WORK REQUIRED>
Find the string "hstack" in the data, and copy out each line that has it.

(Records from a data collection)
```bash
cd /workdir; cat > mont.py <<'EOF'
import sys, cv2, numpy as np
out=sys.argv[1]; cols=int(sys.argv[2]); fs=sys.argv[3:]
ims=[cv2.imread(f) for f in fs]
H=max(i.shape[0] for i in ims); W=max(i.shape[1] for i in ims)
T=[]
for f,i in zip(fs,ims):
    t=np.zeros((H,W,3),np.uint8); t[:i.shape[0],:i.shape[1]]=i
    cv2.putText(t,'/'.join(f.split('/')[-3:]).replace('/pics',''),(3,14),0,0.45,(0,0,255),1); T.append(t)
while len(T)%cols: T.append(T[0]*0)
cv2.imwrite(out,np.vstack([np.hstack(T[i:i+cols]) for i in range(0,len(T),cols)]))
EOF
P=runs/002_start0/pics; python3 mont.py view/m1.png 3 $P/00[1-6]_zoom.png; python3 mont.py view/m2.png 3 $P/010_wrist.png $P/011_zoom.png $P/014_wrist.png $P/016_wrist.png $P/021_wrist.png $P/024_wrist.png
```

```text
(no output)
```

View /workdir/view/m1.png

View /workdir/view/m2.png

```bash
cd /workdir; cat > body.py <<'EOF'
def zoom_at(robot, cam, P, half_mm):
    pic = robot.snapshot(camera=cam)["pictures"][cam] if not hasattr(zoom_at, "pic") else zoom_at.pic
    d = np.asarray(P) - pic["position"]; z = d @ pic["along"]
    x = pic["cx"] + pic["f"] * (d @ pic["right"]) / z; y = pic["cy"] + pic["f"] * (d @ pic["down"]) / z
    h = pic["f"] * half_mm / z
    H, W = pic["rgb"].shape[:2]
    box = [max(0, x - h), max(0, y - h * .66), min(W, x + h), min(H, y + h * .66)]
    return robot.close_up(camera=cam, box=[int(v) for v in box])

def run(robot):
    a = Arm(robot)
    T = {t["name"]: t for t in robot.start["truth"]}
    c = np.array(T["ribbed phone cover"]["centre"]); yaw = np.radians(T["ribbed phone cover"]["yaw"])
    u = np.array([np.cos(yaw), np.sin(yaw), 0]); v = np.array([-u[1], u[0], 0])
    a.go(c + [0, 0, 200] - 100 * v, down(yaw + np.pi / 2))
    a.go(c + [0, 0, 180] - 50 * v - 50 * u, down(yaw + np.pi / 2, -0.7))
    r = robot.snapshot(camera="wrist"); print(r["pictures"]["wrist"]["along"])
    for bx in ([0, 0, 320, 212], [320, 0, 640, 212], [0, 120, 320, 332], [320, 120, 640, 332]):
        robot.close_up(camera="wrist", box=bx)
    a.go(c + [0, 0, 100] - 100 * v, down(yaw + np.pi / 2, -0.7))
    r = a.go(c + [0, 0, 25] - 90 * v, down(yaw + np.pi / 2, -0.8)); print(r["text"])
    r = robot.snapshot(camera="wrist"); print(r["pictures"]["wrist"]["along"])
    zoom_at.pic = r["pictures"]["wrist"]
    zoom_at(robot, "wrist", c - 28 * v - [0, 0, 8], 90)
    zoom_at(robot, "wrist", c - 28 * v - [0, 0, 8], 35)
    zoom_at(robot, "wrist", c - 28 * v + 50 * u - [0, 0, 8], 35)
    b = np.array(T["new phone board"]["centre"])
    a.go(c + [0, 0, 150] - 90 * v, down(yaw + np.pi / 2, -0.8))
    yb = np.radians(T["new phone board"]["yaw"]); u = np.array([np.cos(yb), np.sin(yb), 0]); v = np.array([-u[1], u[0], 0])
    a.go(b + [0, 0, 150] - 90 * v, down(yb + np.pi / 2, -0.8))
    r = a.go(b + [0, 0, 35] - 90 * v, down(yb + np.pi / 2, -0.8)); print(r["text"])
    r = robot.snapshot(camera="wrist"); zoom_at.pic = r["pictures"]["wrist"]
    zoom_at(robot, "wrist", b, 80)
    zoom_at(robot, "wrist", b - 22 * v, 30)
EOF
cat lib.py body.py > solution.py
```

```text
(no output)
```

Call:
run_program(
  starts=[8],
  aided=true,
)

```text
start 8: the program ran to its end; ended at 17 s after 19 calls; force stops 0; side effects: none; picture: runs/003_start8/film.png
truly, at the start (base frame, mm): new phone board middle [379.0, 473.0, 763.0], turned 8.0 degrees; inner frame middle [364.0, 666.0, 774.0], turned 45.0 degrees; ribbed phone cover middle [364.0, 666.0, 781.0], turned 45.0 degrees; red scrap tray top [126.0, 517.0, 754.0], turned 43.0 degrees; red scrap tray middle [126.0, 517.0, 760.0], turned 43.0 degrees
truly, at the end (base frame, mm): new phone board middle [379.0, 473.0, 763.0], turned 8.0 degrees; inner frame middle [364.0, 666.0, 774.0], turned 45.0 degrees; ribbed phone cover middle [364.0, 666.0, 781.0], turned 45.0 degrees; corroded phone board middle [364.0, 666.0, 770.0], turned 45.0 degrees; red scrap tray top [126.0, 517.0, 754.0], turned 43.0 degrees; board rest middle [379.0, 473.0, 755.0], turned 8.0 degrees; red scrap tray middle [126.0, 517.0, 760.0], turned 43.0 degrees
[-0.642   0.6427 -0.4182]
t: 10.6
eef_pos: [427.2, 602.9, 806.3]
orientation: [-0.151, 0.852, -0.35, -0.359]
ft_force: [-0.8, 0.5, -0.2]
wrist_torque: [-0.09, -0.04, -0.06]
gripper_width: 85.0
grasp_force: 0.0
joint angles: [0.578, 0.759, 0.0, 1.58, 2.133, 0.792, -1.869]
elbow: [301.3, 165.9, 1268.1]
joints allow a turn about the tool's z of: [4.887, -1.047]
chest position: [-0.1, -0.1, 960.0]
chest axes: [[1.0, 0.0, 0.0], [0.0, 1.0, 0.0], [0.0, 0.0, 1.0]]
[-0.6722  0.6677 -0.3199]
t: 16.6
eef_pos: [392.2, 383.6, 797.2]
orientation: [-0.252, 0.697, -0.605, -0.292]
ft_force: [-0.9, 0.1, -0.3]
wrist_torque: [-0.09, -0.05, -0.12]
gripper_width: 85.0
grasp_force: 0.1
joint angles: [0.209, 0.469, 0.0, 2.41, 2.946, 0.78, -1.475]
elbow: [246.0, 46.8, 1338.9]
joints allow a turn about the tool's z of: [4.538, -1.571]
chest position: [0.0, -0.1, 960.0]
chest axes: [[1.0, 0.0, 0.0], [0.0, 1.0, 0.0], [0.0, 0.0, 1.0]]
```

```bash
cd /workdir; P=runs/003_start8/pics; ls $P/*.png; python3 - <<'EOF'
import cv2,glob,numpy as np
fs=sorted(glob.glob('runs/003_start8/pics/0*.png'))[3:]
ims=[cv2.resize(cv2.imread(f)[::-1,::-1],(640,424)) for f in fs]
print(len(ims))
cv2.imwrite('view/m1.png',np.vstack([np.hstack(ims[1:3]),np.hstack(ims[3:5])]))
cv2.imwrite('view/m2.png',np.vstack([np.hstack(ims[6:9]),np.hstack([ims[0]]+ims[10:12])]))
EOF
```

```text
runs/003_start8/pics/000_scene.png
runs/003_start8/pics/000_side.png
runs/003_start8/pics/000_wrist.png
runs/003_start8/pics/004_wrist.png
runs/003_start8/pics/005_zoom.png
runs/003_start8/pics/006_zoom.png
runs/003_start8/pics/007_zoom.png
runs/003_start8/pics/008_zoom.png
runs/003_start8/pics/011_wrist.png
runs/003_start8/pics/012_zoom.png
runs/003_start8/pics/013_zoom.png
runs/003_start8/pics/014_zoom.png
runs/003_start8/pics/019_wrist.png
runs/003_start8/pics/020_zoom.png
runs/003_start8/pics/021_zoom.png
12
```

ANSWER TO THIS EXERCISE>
cv2.imwrite(out,np.vstack([np.hstack(T[i:i+cols]) for i in range(0,len(T),cols)]))
cv2.imwrite('view/m1.png',np.vstack([np.hstack(ims[1:3]),np.hstack(ims[3:5])]))
cv2.imwrite('view/m2.png',np.vstack([np.hstack(ims[6:9]),np.hstack([ims[0]]+ims[10:12])]))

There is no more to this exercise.